We analyzed recent genomewide histone acetylation data using a few complementary statistical models and tested the validity of a cumulative model in approximating the global regulatory effect of histone acetylation. Confounding effects due to transcription factor binding sequence information were estimated by using two independent motif-based algorithms followed by a variable selection method. We found that the sequence information has a significant role in regulating transcription, and we also found a clear additional histone acetylation effect. Our model fits well with observed genome-wide data. Strikingly, including more complicated combinatorial effects does not improve the model's performance.
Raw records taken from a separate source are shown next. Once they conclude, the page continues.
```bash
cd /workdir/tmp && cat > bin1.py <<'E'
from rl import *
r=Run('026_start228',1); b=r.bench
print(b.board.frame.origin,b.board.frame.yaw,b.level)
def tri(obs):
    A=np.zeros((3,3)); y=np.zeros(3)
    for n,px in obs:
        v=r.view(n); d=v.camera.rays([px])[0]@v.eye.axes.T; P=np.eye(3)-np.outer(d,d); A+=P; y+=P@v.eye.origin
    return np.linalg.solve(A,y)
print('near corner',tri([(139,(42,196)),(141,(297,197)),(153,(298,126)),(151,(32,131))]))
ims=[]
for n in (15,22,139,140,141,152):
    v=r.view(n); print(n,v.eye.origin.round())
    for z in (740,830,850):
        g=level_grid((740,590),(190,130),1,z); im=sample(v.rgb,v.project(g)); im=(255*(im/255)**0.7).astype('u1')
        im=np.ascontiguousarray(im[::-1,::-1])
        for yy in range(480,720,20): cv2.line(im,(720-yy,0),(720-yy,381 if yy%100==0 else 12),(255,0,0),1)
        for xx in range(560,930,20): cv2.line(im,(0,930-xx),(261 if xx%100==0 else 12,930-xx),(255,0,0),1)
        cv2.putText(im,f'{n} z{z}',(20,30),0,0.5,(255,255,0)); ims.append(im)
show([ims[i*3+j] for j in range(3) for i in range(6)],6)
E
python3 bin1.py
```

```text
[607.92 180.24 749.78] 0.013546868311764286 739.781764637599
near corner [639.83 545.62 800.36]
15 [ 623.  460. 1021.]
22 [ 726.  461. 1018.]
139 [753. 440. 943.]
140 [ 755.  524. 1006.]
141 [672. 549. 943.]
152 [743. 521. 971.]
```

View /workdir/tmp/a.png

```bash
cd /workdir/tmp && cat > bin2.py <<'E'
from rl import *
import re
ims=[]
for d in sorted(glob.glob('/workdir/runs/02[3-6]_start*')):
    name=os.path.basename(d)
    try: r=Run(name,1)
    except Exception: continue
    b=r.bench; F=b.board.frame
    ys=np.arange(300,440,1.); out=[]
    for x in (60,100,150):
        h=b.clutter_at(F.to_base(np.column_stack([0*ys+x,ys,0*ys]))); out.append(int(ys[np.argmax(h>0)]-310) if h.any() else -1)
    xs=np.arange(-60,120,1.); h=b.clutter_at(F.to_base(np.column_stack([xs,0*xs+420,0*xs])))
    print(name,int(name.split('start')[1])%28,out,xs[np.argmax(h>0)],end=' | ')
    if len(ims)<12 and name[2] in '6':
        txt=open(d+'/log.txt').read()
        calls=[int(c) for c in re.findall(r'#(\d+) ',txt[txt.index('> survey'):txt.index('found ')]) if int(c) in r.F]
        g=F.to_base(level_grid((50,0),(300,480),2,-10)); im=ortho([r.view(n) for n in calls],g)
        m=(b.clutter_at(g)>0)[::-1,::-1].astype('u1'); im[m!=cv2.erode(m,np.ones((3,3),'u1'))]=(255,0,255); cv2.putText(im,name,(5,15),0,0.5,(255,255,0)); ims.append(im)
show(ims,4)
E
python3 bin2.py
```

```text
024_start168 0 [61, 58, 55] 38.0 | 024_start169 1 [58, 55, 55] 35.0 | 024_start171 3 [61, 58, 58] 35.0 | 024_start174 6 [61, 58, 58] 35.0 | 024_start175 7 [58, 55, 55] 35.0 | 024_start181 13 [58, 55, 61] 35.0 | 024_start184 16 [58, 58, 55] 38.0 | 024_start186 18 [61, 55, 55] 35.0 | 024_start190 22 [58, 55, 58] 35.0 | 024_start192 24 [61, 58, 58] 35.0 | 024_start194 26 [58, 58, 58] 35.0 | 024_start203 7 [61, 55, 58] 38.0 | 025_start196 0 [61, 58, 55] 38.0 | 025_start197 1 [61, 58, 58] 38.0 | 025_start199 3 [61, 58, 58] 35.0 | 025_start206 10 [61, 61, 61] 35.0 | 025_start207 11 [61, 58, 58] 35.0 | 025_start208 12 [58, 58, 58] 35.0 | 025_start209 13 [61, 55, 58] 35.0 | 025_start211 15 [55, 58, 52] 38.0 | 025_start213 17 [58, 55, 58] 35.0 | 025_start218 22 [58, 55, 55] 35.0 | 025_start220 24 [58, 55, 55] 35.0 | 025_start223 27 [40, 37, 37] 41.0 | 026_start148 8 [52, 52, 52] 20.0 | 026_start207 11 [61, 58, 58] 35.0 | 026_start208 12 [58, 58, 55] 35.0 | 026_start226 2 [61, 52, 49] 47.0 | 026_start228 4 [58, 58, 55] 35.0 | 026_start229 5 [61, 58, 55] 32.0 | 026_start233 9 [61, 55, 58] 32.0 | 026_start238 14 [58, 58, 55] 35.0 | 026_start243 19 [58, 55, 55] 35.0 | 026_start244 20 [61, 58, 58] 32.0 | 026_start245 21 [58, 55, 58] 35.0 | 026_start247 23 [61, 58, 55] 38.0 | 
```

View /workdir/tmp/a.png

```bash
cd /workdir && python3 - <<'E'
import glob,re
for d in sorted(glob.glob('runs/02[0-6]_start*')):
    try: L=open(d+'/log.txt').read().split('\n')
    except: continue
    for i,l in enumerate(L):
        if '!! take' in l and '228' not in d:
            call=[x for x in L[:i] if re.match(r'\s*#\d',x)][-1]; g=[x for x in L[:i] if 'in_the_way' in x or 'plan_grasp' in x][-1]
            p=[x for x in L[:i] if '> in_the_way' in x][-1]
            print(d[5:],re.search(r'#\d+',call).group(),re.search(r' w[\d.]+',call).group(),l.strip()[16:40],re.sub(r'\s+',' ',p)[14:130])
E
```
Through a statistical analysis of conditional independence, we found that H4 acetylation may not have significant direct impact on global gene expression.

Conclusion

Decoding the combinatorial complexity of histone modification requires not only new data but also new methods to analyze the data. Our statistical analysis confirms that histone acetylation has a significant effect on gene transcription rates in addition to that attributable to upstream sequence motifs. Our analysis also suggests that a cumulative effect model for global histone acetylation is justified, although a more complex histone code may be important at specific gene loci. We also found that the regulatory roles among different histone acetylation sites have important differences.